Régulièrement je viens passer un moment de détente sur mon forum préféré de buveurs d'étiquettes. Activant, comme d'habitude le lien "Voir les sujets actifs" dans le Menu principal du site, j'ai été frappé ce matin de constater que sur les 55 sujets proposés, un seul - Roc de Cambes en Côte de Bourg (d'ailleurs classé 55ème et dernier en terme d'actualité) figurait dans la liste proposée!
Ceux qui me connaissent savent mon intérêt pour les vins provenant des quatre coins de l'horizon viticole, en France mais également à l'étranger. De très nombreux coups de cœur et de magnifiques émotions ont jalonné mon parcours personnel. Mais au fond, mon amour premier est toujours resté sur Bordeaux, dont les vins ont forgé et paramétré mes sens gustatifs voici plus de 30 ans. J'adore cette merveilleuse région peuplée de "girondins" généreux et authentiques, si variée dans ses vins et dont de nombreuses appellations s'adossent à des terroirs tout à fait exceptionnels.
Certes, dans les années 1990 et 2000, Bordeaux a quelque peu "pété les plombs", domaines et vins devenant des produits de luxe et de spéculation.
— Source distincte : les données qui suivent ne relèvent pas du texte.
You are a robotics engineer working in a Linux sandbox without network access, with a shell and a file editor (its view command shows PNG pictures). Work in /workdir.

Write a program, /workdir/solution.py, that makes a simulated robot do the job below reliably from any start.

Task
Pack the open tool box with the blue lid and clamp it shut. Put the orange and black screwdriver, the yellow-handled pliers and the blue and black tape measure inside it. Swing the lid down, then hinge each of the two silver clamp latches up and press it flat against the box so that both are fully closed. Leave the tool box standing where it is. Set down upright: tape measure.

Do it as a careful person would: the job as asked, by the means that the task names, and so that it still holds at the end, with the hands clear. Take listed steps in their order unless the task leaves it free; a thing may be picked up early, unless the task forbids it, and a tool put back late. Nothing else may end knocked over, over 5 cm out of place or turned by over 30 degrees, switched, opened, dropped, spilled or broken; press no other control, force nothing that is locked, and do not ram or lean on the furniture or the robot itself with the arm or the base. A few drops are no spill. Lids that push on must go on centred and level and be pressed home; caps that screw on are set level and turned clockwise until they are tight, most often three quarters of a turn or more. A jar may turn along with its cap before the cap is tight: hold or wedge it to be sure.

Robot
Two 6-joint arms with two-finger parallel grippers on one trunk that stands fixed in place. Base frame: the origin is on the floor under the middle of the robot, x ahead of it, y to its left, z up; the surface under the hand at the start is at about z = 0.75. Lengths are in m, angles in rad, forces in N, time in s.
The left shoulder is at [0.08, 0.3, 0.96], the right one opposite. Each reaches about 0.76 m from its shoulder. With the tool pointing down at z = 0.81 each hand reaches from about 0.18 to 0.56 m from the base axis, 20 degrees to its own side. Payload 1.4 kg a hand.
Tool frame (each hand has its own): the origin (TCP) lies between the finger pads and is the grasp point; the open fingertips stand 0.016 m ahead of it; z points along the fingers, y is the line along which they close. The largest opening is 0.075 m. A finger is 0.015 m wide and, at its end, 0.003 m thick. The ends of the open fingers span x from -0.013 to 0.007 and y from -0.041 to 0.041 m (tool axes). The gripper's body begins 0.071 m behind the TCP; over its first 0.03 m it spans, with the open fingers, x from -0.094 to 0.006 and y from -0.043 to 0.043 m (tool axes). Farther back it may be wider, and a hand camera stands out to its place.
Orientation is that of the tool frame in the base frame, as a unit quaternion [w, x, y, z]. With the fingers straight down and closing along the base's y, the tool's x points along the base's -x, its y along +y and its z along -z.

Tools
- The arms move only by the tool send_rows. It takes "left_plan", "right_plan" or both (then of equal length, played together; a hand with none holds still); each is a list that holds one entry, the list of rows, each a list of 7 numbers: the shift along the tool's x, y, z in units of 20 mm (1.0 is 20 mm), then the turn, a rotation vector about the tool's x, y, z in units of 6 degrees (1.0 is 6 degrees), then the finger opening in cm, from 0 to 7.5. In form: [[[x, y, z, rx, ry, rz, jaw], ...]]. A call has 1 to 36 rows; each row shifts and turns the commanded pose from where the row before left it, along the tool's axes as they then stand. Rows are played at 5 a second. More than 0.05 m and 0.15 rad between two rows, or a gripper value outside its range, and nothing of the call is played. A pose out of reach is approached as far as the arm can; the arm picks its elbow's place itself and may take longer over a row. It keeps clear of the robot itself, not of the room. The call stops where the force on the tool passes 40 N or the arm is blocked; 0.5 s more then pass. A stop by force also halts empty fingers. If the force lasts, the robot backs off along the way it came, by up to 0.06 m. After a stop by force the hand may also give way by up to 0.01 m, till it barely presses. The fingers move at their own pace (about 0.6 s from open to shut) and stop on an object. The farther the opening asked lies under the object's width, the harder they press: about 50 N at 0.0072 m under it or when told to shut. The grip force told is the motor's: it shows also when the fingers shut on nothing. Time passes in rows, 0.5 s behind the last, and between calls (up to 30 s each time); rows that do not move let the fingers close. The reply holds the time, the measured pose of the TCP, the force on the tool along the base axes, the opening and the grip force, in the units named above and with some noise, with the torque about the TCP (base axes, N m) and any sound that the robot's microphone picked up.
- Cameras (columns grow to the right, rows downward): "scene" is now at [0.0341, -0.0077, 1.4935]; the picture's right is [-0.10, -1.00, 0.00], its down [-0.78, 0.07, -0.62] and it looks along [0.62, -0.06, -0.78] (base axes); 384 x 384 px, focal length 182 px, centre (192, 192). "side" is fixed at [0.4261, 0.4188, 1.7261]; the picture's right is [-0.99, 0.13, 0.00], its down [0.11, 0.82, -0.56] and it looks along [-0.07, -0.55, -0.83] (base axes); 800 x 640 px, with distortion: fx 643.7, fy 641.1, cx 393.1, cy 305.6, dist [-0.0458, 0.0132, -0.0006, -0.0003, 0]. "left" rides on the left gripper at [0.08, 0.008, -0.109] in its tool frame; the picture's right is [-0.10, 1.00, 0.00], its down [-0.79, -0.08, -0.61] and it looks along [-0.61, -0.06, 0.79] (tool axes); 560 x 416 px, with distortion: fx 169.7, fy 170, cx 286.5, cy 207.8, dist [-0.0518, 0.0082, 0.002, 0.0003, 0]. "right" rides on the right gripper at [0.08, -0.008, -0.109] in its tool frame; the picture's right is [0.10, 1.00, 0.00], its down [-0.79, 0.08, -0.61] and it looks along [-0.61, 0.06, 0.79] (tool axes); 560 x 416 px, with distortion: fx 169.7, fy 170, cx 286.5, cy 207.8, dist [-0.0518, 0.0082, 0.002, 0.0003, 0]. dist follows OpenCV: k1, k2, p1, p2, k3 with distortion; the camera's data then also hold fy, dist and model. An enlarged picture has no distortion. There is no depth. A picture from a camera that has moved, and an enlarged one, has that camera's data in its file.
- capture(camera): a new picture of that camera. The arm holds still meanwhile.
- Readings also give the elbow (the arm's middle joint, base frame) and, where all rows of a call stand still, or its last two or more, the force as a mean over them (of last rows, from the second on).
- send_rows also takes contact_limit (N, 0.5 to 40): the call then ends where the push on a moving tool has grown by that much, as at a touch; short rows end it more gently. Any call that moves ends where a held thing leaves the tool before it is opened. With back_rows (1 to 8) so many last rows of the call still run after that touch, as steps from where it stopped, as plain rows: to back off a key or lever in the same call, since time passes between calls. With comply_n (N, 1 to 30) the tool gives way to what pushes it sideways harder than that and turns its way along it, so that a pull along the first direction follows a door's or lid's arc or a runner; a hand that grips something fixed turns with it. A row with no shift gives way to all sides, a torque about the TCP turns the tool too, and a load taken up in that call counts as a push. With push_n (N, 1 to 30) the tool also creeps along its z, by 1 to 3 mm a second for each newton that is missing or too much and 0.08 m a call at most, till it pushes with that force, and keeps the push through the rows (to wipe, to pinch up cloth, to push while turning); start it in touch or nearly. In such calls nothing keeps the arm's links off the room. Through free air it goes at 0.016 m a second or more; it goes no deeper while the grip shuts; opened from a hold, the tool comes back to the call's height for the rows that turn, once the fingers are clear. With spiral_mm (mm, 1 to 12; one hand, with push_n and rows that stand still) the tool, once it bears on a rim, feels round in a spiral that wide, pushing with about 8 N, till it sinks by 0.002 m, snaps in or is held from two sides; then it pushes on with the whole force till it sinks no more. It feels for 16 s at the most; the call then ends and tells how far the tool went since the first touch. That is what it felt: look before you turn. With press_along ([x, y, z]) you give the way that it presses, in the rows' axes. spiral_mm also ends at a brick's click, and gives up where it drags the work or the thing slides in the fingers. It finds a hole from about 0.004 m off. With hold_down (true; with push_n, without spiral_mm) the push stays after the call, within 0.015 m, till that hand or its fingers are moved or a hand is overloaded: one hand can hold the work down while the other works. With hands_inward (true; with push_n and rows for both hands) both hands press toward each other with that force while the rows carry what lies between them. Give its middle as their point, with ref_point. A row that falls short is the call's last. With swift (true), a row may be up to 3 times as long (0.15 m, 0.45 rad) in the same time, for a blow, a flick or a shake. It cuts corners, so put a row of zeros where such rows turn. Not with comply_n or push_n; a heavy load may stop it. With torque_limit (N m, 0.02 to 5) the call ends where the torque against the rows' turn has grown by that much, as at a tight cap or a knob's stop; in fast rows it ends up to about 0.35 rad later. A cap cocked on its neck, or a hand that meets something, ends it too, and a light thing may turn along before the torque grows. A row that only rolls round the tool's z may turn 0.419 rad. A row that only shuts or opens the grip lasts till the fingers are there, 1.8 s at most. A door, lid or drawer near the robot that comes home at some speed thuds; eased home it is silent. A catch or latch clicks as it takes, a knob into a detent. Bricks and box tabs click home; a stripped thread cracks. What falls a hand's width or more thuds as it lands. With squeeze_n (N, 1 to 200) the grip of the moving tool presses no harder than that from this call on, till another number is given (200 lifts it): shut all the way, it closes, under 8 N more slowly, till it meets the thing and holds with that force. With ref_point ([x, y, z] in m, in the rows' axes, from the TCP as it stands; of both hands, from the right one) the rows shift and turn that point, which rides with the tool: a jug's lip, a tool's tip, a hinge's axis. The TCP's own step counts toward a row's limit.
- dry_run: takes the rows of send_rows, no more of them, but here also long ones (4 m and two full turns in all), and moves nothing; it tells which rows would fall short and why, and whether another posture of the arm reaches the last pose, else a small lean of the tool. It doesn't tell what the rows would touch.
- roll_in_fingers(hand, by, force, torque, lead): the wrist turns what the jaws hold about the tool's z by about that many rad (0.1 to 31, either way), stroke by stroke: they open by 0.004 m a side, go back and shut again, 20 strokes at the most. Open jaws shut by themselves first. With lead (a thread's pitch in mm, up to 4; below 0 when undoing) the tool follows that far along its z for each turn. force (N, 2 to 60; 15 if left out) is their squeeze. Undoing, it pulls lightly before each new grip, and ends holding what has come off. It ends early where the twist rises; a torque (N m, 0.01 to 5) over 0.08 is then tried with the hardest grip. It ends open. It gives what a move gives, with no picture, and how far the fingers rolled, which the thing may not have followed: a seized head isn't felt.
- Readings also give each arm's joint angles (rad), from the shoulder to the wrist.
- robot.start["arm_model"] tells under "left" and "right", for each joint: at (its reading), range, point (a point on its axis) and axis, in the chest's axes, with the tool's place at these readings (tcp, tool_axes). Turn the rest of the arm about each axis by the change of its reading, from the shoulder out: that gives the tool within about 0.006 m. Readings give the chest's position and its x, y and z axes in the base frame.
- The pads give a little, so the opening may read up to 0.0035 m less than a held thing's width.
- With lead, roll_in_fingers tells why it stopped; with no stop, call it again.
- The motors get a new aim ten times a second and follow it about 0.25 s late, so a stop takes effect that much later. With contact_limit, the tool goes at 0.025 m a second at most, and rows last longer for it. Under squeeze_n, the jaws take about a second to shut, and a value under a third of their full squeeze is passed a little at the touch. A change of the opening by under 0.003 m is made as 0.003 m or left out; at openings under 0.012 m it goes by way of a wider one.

La région fut submergée par une procession sans fin de rachats à prix d'or par des groupes de prestige français et internationaux, dont le but secret ou carrément avoué sans aucune vergogne, était d'utiliser l'image luxueuse de domaines mondialement reconnus à des fins de positionnement marketing.
S'en suivit une inflation des prix galopante, une perte d'identité "bordelaise" et l'introduction de pratiques viti-vinicoles parfois discutables. Une véritable "course aux armements" fut lancée afin de rivaliser en puissance, en explosivité et en concentration dans la mouvance des vins de type "Nouveau monde" alors à la mode.
Depuis des siècles, les meilleurs crus de Bordeaux se caractérisaient par la production de vins raffinés, racés et fins, dont l'austérité naturelle requérait patience et longueur de temps avant de toucher au graal gustatif. En une décennie à peine, Bordeaux fut dévoyé par la demande croissante pour des vins immédiatement consommables, techniquement irréprochables et dont la buvabilité était assurée en tout temps grâce à une technicité qui permet de gommer les traditionnelles phases de fermeture.
De manière assez logique, de très nombreux amateurs éclairés ne se sont plus reconnus dans cette évolution et se sont progressivement détournés de ces "trophy wines", pour reprendre une expression anglaise qui, je trouve, colle bien à la réalité.
Petit à petit, certains excès se sont heureusement étouffés, de nombreux domaines revenant à des pratiques plus vertueuses - même si certaines semblent quelque peu opportunistes et dans l'air du temps d’une recherche de produits plus authentiques.
Ce qui me chagrine aujourd'hui, c'est qu'on a jeté bébé avec l'eau du bain! Car hors des domaines institutionnalisés et mondialement connus, Bordeaux fourmille également d'une nouvelle génération de véritables vignerons respectueux, passionnés par leur travail, ouverts d'esprit et entièrement dédiés à la recherche de production de vins tangibles et en lien avec leur terroir (au sens large). Ces vignerons méritent tout notre respect et notre admiration, car malgré un manque récurrent de moyens, ils essaient – parfois difficilement - de se faire une place avec des produits étonnants de justesse et ce à des prix souvent peu en rapport avec leur remarquable qualité.
Loin de moi l'idée d'ignorer les excellents producteurs issus des autres régions viticoles dont BDE fait une large place, mais il est maintenant temps de repartir à la découverte de ces "Nouveaux Bordeaux" qui réconcilieront les plus exigeants d'entre nous, j'en suis certain.